He’s a man at peace with his life, a man who has been on welfare and watched a 10-year relationship crack in two, a man with many fathers, a man who has struggled to find home. Industrial Lullaby, his fourth solo album, reveals that man, easing into his 30s with a wealth of worldly experience, reaching out and finding something better than the innocence he’s lost.

Connect the dots on a map of the places Fearing has lived, and you’re left looking at a strange constellation: a bent arrow. He was born, to an Irish mother and English father, just outside Vancouver in a place called Horseshoe Bay. Six years later, when his family traveled to Ireland for his uncle’s wedding, his mother fell in love with the best man. A year later, his stepfather-to-be came to Vancouver and took Fearing’s mother and her children back to Dublin.

Fearing spent the next 11 years in Ireland, where his interest in music began. (Some of his schoolmates at Mount Temple Comprehensive were similarly inclined; they later became The Stars of Heaven and U2.) At 18 he met a fellow outsider, an American exchange student, and traveled back to Minneapolis with him. After two years in the United States, he returned to British Columbia, where his sisters lived, then to Alberta, and then back to Vancouver. Now he’s in Guelph, Ontario, midway between the extremes.

It’s no surprise, then, that so many of his songs were written on the road. His pursuit of classical and acoustic guitar skill and his rich baritone come more naturally to him than songwriting, and he recalled an early attempt: “I remember when I left Minneapolis, my friends and I took this trip — we hopped freight trains from Minneapolis to Seattle, except we ended up in Portland by mistake. I came back to Minneapolis and did some more playing, and then I caught a bus out west. I remember sitting on the bus and just going through hell trying to write this song and wondering if it was good or bad. And that was the start... I don’t know how many years later, I’m still wondering if it’s good or bad.”

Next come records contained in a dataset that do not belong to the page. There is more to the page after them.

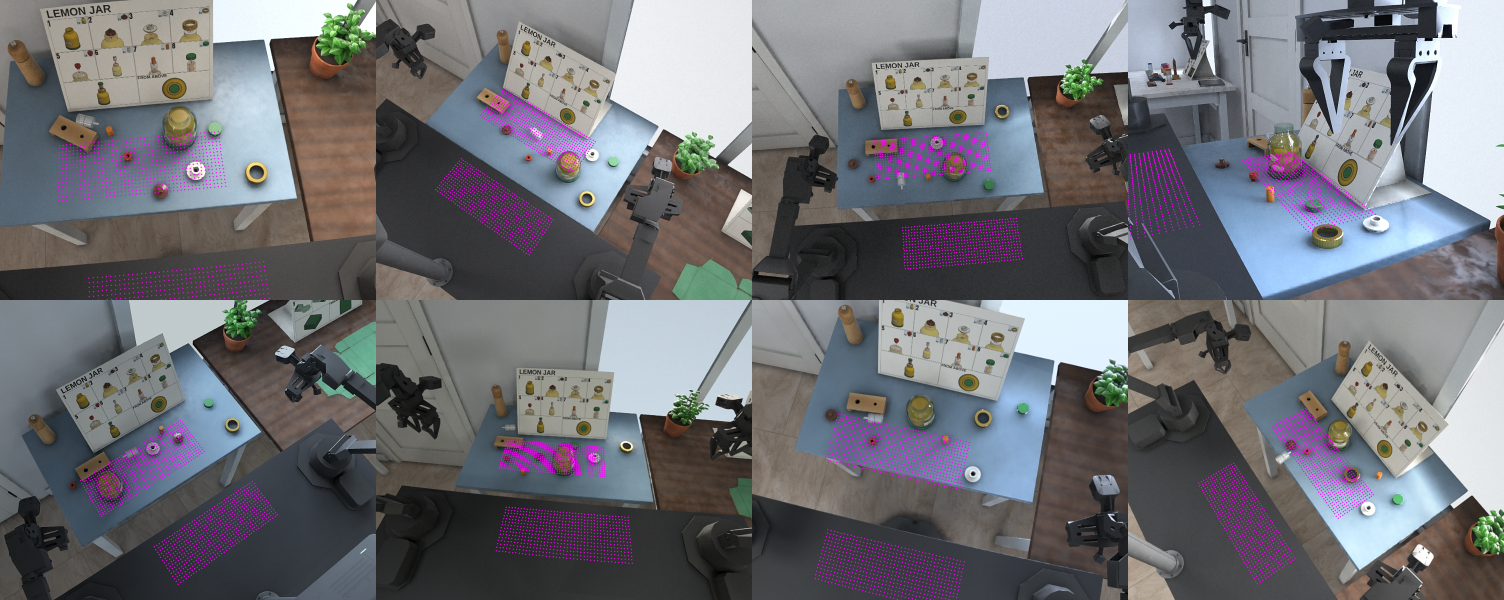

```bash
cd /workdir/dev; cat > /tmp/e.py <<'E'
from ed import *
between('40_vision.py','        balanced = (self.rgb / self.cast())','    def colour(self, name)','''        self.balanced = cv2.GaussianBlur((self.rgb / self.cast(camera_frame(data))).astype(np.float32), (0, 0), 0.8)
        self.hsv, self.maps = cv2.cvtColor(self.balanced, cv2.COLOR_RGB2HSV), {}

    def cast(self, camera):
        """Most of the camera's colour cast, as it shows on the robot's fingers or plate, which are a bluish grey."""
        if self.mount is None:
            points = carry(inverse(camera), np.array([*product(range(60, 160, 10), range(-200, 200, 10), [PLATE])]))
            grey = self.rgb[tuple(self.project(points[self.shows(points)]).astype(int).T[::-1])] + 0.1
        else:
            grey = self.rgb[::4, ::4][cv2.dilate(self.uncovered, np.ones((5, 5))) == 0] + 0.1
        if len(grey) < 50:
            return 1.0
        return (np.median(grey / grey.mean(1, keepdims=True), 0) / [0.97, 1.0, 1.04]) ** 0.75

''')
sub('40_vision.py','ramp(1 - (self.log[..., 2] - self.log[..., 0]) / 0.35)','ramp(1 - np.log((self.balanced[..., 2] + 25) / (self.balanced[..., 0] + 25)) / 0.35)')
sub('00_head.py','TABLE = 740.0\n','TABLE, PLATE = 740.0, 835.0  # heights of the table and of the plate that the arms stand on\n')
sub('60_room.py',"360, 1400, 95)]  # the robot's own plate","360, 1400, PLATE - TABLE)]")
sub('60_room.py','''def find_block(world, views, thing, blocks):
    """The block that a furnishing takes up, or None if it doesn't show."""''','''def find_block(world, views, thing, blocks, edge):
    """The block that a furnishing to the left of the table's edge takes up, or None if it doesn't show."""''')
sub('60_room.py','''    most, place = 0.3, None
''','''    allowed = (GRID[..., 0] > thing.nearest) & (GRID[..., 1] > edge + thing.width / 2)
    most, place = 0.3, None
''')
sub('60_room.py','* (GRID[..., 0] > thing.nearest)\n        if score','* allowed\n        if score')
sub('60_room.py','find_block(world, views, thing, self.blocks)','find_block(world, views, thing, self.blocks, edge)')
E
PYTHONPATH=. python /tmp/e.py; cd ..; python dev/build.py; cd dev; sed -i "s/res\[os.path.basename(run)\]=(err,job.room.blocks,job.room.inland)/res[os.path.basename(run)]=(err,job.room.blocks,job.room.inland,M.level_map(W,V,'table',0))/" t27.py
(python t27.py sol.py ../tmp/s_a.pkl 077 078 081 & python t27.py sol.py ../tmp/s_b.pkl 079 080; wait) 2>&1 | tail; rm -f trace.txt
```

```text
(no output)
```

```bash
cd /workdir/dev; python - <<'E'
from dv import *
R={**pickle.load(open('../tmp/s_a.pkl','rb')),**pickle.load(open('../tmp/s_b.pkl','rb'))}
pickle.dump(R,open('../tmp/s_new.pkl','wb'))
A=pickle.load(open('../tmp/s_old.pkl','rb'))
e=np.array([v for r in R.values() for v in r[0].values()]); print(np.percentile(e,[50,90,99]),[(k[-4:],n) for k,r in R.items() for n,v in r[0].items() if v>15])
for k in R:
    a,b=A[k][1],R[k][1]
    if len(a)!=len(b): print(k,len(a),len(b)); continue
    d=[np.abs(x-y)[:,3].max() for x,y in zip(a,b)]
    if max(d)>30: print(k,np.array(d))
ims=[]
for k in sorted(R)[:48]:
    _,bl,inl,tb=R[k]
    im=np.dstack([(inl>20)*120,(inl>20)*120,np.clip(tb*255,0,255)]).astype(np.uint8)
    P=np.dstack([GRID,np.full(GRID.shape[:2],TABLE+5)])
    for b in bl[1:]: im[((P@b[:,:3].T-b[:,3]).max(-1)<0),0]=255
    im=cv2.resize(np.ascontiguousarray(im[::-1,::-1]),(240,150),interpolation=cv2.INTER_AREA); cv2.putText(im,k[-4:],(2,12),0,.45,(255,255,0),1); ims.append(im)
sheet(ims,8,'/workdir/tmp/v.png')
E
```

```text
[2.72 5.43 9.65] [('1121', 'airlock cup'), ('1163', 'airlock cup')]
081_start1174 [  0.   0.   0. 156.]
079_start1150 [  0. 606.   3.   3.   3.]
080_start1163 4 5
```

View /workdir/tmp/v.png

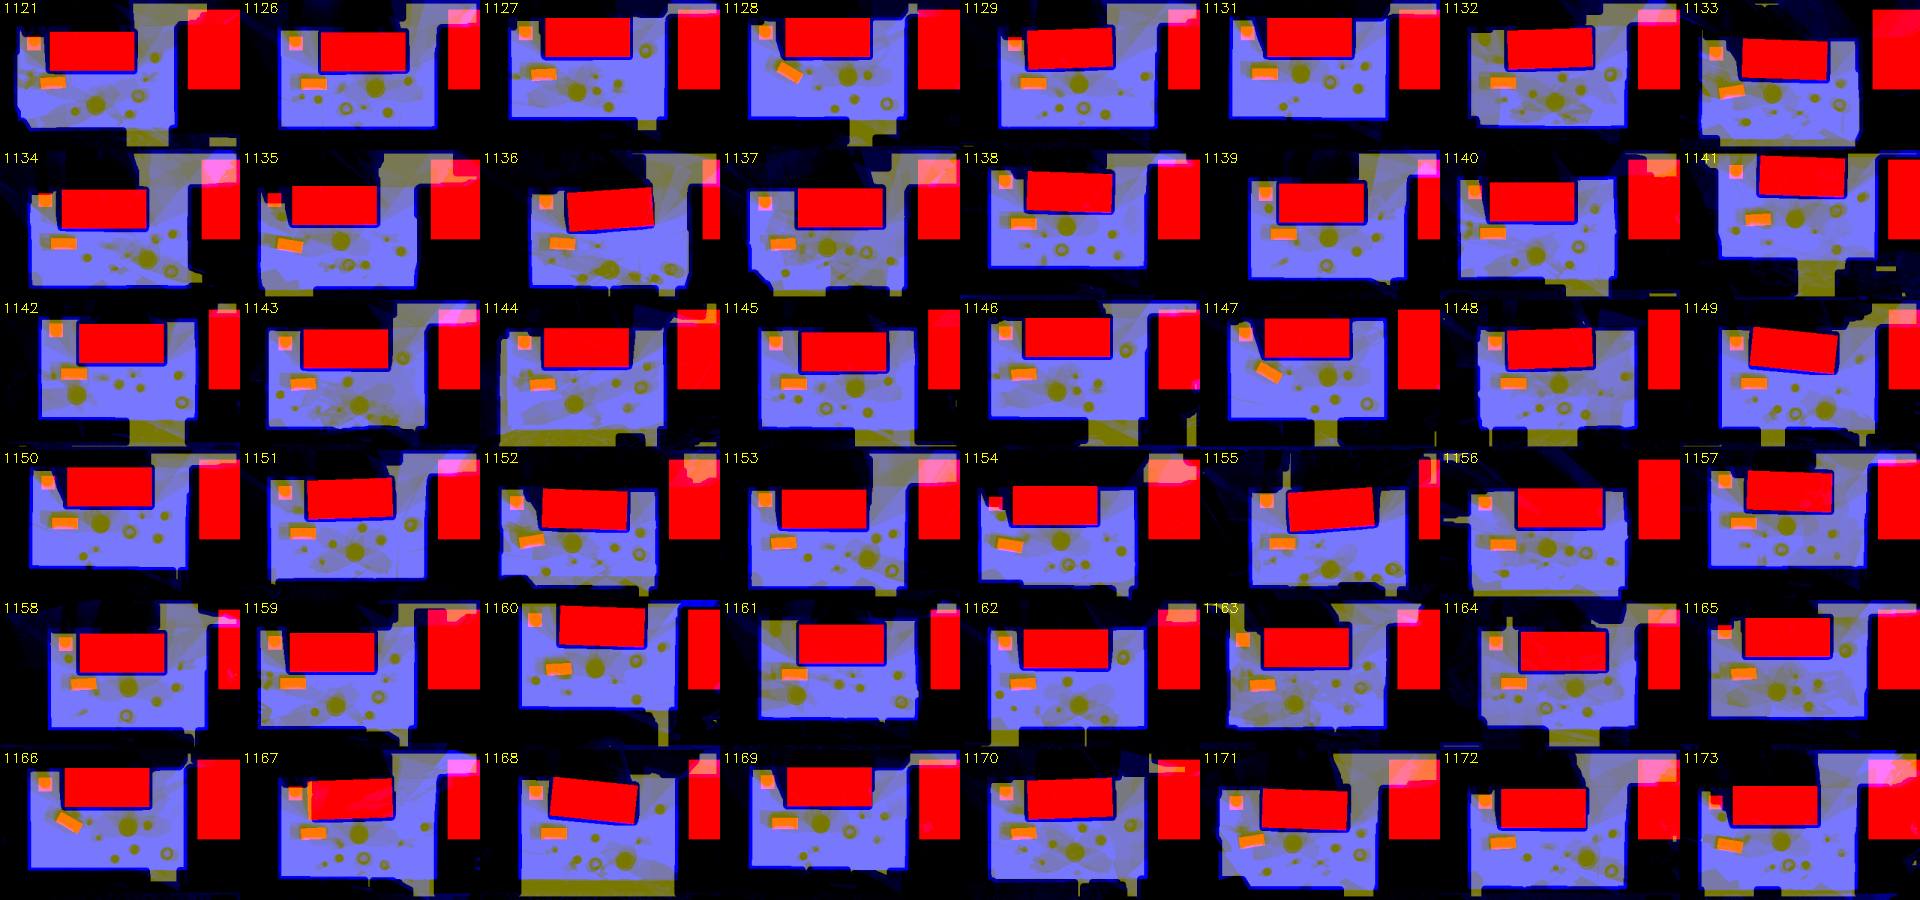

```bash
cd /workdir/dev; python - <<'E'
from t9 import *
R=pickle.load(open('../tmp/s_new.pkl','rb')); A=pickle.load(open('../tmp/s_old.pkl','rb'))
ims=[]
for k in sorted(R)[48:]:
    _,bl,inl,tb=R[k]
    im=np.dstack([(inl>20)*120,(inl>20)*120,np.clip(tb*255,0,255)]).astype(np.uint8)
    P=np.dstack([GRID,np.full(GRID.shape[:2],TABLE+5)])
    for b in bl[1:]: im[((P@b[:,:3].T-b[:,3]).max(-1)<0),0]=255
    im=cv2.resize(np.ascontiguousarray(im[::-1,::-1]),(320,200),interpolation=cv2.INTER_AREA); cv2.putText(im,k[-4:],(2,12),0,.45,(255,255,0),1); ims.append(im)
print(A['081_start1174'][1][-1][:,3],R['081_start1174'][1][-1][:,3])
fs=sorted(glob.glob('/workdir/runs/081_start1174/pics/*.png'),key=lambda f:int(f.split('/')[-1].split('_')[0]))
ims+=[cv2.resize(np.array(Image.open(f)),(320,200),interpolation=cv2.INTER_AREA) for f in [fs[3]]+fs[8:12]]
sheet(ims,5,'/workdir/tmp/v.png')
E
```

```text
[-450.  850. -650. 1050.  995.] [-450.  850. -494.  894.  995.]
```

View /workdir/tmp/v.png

It’s also not surprising how much of his history makes its way into his songs. “The Longest Road,” from The Assassin’s Apprentice, details the conflicted feelings of a young nomad: “Canada/The first country of my youth/My heart was ever drawn to you like a tongue to a broken tooth.”

I first met Fearing as The Assassin’s Apprentice, a set of tales of people on the move, had just crossed the border into the United States. It was no longer a new album (Fearing had already begun the Blackie and the Rodeo Kings project) and he was able to reflect on it.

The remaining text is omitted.